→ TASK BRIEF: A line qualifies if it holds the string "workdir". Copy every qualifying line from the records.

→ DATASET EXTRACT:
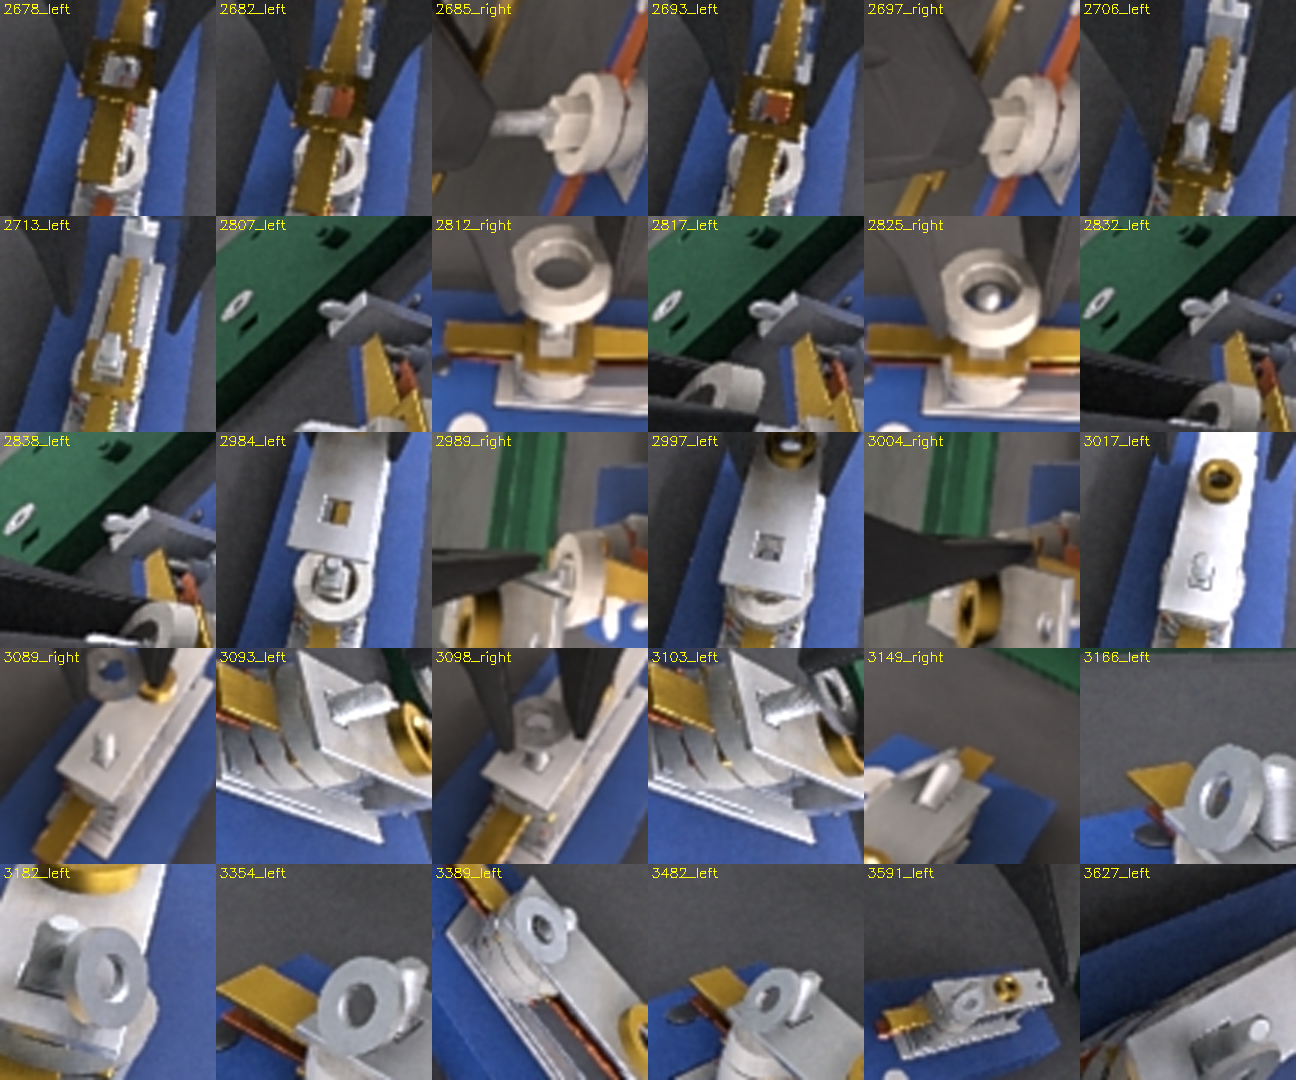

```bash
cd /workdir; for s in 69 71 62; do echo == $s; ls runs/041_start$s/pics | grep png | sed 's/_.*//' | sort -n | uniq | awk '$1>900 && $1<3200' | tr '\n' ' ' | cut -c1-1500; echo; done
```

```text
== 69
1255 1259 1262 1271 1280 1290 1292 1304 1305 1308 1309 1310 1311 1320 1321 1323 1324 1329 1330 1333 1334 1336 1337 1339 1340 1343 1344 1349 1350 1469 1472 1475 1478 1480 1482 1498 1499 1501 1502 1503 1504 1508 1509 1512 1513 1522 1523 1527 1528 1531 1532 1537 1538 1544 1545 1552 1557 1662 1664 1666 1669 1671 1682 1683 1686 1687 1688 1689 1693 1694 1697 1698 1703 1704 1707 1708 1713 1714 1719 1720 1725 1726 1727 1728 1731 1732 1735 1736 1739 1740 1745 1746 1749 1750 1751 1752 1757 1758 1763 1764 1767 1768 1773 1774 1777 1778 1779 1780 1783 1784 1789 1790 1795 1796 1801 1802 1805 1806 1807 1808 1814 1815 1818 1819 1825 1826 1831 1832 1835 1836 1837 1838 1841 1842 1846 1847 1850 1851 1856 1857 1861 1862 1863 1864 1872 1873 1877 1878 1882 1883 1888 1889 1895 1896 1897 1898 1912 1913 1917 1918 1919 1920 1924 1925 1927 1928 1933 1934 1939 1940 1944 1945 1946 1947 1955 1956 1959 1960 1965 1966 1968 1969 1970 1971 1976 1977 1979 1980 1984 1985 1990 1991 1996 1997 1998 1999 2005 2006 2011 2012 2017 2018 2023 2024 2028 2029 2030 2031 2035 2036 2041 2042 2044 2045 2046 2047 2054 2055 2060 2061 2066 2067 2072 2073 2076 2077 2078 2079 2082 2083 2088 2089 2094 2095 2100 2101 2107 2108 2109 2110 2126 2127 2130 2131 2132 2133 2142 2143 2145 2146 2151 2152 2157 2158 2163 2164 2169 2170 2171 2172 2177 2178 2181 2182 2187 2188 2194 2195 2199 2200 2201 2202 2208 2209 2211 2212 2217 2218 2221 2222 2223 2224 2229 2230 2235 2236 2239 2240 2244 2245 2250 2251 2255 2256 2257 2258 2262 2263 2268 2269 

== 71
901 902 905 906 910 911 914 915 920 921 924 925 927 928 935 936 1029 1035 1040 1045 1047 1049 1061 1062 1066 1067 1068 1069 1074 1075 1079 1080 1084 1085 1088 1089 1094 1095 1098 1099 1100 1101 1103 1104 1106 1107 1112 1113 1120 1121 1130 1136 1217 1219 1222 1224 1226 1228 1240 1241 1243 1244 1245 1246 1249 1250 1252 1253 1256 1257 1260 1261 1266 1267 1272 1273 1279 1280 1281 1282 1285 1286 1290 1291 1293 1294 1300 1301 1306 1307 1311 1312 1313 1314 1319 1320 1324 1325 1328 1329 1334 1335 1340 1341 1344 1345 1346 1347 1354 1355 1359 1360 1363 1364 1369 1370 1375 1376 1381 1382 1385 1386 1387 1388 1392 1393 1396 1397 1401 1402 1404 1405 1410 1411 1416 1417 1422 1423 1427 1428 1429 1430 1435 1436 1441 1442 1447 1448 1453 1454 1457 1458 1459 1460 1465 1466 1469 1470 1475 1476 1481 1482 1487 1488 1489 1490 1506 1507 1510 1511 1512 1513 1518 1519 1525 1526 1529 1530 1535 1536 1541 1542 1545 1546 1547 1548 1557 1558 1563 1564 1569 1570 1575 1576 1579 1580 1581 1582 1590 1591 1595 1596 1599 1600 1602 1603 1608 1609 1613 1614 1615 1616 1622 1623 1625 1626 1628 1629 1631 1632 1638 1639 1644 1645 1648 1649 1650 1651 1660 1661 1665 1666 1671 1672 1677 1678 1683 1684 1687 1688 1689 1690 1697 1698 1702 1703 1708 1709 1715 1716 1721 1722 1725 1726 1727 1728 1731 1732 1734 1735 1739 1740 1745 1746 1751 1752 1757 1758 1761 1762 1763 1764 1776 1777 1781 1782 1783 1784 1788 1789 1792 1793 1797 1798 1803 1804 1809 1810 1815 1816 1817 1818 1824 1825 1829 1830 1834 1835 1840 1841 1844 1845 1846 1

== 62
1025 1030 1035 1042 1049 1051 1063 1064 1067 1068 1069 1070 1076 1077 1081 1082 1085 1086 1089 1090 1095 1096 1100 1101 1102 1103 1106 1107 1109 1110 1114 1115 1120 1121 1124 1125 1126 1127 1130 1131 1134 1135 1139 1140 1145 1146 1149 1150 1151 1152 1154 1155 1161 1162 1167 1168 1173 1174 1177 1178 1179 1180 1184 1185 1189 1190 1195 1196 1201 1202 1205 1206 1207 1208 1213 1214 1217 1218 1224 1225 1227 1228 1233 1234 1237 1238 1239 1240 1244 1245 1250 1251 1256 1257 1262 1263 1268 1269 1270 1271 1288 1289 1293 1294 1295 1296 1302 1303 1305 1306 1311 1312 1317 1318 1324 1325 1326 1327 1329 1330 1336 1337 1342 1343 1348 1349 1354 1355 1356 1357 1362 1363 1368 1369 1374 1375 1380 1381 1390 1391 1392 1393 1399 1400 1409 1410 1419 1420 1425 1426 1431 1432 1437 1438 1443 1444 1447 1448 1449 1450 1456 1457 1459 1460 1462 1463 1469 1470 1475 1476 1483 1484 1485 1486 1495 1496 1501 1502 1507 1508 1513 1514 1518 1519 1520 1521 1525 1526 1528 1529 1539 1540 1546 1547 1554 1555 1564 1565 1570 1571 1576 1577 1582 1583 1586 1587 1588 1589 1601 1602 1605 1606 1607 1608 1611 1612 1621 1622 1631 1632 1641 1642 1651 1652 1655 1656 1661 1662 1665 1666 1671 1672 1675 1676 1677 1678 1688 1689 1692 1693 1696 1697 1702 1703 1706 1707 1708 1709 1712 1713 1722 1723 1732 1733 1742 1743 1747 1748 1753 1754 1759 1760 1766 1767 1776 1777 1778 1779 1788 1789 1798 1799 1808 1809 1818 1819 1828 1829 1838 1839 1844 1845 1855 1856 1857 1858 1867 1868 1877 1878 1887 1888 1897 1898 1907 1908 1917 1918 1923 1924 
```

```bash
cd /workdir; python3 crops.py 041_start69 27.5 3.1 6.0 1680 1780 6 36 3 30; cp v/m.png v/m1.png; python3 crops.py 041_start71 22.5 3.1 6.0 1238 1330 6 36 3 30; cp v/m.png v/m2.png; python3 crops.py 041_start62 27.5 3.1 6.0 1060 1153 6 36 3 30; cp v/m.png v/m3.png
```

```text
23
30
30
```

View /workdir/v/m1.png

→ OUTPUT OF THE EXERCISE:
cd /workdir; for s in 69 71 62; do echo == $s; ls runs/041_start$s/pics | grep png | sed 's/_.*//' | sort -n | uniq | awk '$1>900 && $1<3200' | tr '\n' ' ' | cut -c1-1500; echo; done
cd /workdir; python3 crops.py 041_start69 27.5 3.1 6.0 1680 1780 6 36 3 30; cp v/m.png v/m1.png; python3 crops.py 041_start71 22.5 3.1 6.0 1238 1330 6 36 3 30; cp v/m.png v/m2.png; python3 crops.py 041_start62 27.5 3.1 6.0 1060 1153 6 36 3 30; cp v/m.png v/m3.png
View /workdir/v/m1.png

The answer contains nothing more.